After starring in 2019’s Sibly and 2021’s Benedetta, among others, Efira hasn’t shied away from being the centre of attention. When she’s not busy being a mother in real life, she’s playing one on the big screen (or for those Verhoeven film fans, a captivating closeted lesbian nun). Rien à Perdre is one of those films that, thankfully, has such a strong female lead. Efira elevates each scene that she’s in, which is pretty much all scenes in the entire runtime. The Belgian-French actress deserves to be in every family drama that’s ever made. Sometimes, Efira just has to light a cigarette and open a bottle of beer and she has me hooked.

loud and clear reviews Rien à Perdre (All to Play For)
Rien à Perdre (All to Play For) (© David Koska, Curiosa Films / Unite / Umedia, 2023 Cannes Film Festival)

Rien à Perdre is amid this year’s Un Certain Regard titles. Thomas Cailley’s The Animal Kingdom opened this spring’s Un Certain Regard at Cannes, which also includes titles such as Molly Manning Walker’s heavily anticipated How to Have Sex and Only The River Flows, Wei Shujun’s third successive Cannes title.
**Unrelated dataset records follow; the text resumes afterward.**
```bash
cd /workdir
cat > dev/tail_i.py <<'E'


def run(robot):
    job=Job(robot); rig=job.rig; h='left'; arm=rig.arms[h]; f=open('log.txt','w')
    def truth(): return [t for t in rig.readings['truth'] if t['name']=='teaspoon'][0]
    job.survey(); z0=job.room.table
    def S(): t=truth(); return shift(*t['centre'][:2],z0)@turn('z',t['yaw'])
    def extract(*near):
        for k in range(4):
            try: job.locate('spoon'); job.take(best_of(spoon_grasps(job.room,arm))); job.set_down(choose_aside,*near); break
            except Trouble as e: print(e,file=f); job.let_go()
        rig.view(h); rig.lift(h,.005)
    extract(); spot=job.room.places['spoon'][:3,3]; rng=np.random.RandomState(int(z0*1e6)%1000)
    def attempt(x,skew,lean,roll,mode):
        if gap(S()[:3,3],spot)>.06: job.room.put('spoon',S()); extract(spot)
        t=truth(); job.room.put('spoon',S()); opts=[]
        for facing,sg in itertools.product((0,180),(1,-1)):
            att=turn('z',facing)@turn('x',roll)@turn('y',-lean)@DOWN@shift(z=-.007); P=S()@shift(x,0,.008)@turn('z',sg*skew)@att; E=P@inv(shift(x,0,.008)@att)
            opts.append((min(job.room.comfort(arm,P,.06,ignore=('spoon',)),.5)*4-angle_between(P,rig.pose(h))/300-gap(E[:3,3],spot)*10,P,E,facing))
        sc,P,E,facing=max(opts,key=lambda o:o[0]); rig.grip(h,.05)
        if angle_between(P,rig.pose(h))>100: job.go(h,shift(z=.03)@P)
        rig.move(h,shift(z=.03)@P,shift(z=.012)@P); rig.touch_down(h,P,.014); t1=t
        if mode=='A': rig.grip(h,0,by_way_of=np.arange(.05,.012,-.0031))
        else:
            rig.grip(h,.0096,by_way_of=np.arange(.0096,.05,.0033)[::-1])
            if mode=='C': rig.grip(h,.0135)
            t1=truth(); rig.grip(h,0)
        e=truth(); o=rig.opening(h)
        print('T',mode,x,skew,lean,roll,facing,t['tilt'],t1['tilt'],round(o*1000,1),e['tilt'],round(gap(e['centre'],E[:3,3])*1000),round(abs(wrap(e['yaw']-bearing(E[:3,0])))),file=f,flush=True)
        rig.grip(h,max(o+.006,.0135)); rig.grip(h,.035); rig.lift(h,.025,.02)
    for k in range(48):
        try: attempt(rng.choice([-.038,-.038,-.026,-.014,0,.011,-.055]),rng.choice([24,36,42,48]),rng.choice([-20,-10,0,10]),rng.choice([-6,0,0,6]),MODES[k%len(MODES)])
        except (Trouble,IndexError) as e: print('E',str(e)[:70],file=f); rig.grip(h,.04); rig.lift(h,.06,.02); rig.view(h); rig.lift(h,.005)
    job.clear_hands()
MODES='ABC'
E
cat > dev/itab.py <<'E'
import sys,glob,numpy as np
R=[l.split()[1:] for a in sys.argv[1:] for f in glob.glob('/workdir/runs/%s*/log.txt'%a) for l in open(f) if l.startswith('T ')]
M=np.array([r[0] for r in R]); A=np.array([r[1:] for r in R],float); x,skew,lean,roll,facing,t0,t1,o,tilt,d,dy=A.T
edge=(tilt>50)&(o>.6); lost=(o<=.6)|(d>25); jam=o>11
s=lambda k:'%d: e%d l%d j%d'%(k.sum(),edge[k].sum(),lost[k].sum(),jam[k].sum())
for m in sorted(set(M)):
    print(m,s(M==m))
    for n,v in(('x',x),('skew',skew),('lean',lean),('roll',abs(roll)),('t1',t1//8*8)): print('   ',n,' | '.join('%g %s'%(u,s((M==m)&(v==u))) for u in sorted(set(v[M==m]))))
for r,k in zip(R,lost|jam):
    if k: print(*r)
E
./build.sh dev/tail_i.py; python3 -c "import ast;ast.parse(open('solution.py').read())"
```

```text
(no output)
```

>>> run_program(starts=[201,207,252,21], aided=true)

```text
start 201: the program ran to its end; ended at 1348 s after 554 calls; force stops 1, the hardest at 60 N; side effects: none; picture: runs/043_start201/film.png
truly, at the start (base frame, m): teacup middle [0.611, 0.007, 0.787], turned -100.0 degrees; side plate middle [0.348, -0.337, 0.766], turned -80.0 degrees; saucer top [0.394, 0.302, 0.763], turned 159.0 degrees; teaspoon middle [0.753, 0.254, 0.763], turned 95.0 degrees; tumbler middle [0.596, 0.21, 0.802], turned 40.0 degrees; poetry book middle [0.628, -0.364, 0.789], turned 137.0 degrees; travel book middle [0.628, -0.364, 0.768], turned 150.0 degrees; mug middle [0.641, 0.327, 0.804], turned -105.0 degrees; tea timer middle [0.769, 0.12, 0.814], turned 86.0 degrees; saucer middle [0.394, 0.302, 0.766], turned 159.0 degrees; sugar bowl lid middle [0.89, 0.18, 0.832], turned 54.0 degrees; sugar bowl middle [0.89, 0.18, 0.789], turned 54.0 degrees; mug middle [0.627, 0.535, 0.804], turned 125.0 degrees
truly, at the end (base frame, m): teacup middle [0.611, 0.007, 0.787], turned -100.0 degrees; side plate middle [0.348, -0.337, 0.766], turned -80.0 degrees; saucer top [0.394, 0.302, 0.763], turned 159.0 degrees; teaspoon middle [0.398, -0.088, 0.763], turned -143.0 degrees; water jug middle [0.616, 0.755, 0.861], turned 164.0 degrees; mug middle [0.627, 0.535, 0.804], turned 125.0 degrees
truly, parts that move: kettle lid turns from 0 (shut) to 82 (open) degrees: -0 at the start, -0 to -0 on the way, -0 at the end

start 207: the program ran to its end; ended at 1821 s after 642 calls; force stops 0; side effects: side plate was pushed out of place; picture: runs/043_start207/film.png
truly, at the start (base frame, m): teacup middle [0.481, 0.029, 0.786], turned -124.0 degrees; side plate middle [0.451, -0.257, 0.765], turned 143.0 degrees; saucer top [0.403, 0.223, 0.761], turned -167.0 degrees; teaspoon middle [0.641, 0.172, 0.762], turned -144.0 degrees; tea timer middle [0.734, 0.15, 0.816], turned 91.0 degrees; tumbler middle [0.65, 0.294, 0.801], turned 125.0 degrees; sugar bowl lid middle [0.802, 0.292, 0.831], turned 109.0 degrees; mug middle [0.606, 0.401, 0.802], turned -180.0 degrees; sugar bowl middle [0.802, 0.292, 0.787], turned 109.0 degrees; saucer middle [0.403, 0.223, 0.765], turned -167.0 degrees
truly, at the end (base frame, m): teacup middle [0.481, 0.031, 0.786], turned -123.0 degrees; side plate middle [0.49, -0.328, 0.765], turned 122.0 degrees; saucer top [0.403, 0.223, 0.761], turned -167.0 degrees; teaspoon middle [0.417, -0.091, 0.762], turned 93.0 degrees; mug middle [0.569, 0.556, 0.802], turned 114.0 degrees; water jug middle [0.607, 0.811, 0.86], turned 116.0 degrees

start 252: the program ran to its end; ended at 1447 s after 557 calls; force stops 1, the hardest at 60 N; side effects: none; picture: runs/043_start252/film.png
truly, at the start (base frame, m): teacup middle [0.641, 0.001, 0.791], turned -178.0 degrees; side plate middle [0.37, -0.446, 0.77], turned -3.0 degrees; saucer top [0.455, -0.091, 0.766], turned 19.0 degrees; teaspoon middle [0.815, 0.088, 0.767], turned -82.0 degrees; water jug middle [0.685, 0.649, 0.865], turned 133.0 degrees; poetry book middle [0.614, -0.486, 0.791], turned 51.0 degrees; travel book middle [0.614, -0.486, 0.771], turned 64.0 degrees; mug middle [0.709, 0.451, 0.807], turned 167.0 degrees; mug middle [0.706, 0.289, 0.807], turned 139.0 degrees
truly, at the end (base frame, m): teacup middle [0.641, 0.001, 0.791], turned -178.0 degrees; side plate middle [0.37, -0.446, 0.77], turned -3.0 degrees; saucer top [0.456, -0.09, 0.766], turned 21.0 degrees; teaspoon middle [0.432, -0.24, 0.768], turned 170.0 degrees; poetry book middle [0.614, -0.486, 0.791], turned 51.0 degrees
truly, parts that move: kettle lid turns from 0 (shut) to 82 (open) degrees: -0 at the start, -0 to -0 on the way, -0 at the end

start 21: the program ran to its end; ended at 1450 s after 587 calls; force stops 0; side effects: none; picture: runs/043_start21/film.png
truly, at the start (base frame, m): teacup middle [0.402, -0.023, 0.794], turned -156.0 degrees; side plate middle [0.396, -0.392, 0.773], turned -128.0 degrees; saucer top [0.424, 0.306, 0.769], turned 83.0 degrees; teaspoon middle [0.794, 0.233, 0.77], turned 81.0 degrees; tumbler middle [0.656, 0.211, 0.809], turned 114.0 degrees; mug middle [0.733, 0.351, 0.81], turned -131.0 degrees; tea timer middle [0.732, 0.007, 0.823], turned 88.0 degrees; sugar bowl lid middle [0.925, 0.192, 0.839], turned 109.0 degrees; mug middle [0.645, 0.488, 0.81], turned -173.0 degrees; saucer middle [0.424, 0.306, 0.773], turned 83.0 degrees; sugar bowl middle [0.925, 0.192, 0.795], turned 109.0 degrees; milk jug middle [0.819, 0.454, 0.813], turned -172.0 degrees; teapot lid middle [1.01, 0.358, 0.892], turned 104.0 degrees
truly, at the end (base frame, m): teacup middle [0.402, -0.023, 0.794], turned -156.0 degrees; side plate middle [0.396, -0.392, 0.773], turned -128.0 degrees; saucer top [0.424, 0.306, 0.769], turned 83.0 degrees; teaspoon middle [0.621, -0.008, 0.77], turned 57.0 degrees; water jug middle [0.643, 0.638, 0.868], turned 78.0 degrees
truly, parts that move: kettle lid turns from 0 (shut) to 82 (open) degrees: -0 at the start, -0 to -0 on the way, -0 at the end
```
Last year, Les Pires (The Worst Ones) was the winner of the Un Certain Regard prize. A double bill of French wins could be on the cards if the jury loves Rien à Perdre as much as I do. But with the talent that Cannes provides us with every year, it’s always hard to tell who will win. They all can be winners in our heart.

Director and writer Delphine Deloget hasn’t come to play with her first fiction feature film. Ever since seeing the film, which is over a week ago now, I haven’t thought of much else. I’m enthralled, of course, by Efira’s performance, but also by Deloget’s attention to detail in the way she writes and directs. Throughout our journey with Sylvie, it’s noticeable how attributes like the costume design have been thought out to perfection. The suits Sylvie wears are often matched with the same coloured scrunchies in her hair. Little things like this make the watching experience so much more interesting which is why Deloget deserves such high praise for this feature.

Despite the themes in the film not being the most comforting – in fact, they are quite dejected – there’s still a feeling of hope that you get as the credits roll at the end. Each and every character feels as if they have been expanded and written so that you really get to know them. You want John-Jaques to follow his dreams of making as many cakes as he possibly can, and you hope for a happy ending with Sylvie and Sofiane. There’s so much uncertainty throughout the 112 minutes but by the end you try to stay optimistic. Deloget’s elemental film Rien à Perdre is unmissable and merits as big of an audience as possible once it’s out in the world for everyone to see.


Rien à Perdre (All to Play For) premiered at the Cannes Film Festival on May, 25 2023.